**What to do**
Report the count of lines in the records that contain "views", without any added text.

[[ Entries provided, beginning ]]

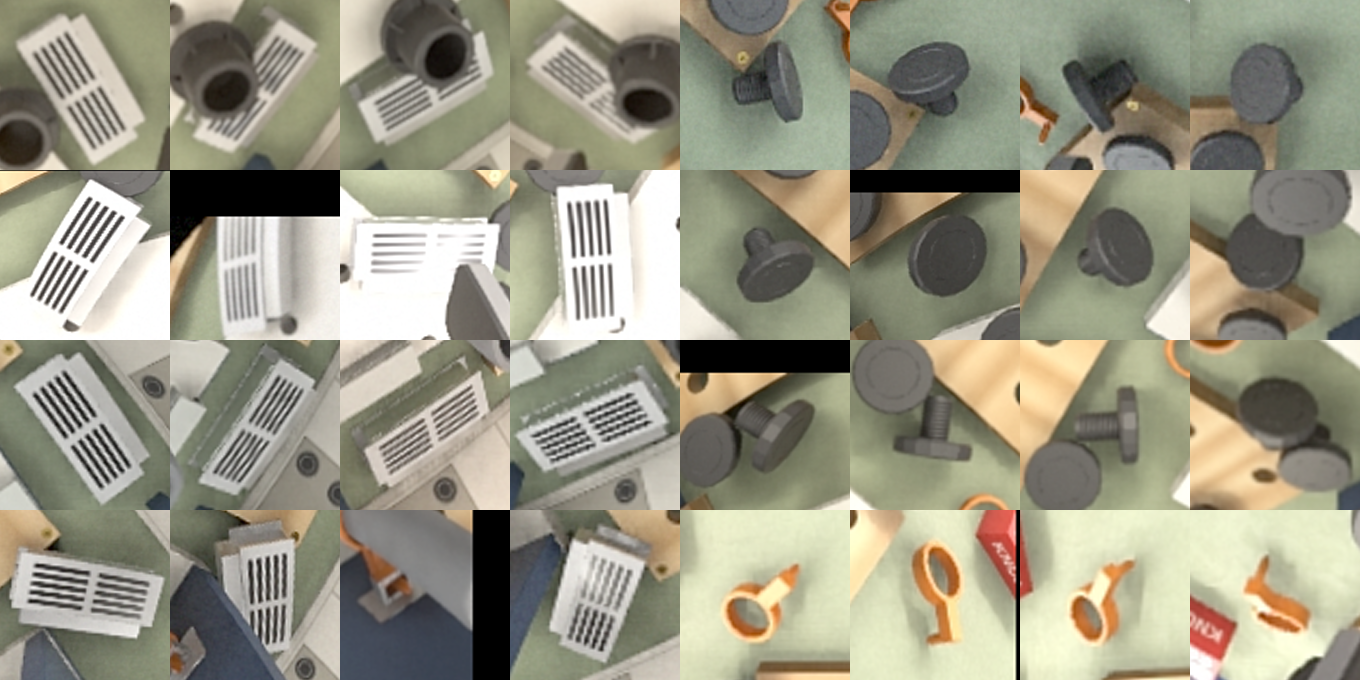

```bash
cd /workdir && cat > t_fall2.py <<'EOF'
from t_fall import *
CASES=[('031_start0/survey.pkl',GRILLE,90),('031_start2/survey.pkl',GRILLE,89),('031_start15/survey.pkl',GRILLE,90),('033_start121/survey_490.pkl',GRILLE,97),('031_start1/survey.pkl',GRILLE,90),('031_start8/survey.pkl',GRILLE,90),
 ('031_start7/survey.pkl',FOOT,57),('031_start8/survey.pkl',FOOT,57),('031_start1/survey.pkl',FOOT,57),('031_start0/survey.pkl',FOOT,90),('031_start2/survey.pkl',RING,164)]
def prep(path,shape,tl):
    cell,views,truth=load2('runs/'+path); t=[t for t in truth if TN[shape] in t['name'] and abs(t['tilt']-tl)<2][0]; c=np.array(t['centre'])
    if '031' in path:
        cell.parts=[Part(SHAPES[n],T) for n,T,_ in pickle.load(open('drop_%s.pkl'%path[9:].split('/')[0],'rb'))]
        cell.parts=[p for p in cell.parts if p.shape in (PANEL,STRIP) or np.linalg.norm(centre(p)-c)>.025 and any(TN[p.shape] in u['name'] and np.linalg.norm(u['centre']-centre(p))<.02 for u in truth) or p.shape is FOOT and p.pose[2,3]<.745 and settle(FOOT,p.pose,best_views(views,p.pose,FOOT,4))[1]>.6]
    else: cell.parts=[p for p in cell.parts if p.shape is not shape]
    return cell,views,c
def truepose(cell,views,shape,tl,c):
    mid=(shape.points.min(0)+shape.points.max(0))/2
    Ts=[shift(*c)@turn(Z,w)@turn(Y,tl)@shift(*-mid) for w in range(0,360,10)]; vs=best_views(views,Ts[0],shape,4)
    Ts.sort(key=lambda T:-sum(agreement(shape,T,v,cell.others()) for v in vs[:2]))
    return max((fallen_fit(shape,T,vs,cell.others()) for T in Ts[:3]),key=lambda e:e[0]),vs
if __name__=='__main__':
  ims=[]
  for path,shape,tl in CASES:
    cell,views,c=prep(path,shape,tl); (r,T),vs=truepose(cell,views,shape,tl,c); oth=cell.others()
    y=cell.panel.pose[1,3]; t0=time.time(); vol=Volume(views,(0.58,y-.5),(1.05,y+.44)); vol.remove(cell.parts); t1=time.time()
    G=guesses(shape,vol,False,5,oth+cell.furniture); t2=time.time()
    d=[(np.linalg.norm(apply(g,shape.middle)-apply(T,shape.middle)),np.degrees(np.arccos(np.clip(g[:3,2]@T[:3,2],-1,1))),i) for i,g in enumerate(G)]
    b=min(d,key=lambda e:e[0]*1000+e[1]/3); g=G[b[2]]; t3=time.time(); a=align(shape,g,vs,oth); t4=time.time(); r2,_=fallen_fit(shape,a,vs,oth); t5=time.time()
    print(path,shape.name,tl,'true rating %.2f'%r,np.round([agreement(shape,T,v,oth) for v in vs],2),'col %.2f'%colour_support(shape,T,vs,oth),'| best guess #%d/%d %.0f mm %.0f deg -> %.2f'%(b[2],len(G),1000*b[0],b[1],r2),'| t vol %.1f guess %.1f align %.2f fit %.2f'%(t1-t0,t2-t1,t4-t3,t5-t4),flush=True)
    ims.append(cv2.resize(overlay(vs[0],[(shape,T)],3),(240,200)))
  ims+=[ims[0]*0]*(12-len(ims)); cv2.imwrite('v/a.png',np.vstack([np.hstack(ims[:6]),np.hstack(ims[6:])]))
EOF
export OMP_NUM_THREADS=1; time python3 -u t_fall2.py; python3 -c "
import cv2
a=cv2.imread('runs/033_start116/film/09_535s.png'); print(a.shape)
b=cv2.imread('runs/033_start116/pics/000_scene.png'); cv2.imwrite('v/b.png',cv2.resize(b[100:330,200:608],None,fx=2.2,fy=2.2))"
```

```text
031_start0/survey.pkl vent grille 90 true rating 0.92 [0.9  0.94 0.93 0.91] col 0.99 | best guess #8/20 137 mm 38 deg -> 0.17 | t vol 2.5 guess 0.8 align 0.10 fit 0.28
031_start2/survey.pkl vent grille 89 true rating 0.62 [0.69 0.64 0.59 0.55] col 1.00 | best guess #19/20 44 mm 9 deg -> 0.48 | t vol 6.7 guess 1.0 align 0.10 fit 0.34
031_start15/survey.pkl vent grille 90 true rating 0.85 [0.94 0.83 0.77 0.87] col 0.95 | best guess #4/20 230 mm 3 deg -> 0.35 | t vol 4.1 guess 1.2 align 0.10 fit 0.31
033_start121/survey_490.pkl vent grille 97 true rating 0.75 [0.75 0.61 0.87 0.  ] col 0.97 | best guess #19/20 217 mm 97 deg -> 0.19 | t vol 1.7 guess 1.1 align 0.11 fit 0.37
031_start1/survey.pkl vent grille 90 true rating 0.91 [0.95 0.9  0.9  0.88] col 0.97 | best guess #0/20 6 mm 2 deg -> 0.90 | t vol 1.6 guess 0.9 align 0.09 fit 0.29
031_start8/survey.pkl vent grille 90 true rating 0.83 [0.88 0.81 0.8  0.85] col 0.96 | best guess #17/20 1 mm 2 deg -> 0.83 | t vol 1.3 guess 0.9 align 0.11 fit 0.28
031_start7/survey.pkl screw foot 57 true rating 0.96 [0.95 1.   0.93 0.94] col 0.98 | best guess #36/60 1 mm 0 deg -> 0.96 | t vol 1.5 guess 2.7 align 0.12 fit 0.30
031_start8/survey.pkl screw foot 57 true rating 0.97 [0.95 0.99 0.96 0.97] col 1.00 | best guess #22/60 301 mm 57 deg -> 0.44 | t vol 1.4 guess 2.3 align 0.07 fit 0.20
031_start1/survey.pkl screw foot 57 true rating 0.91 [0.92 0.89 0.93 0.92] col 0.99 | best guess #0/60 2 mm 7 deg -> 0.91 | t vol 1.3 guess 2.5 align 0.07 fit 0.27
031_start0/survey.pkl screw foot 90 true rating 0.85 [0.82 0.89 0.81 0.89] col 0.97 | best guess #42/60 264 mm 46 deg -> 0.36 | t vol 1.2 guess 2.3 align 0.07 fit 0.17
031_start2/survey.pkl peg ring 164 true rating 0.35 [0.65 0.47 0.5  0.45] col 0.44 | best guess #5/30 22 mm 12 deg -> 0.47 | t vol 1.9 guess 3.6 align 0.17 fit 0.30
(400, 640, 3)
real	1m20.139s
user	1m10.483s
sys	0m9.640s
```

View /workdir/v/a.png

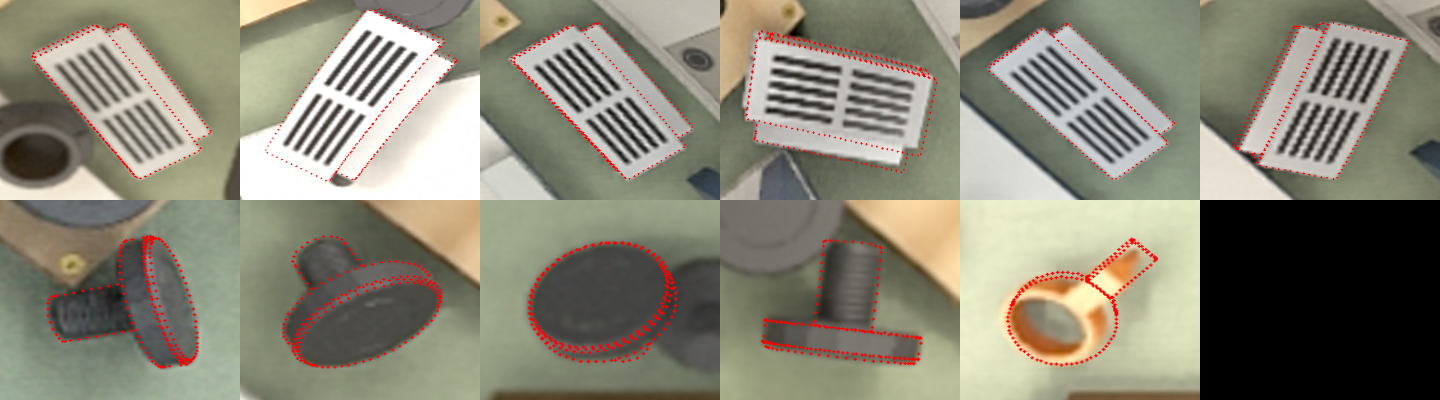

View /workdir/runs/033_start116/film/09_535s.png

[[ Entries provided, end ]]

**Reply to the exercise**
7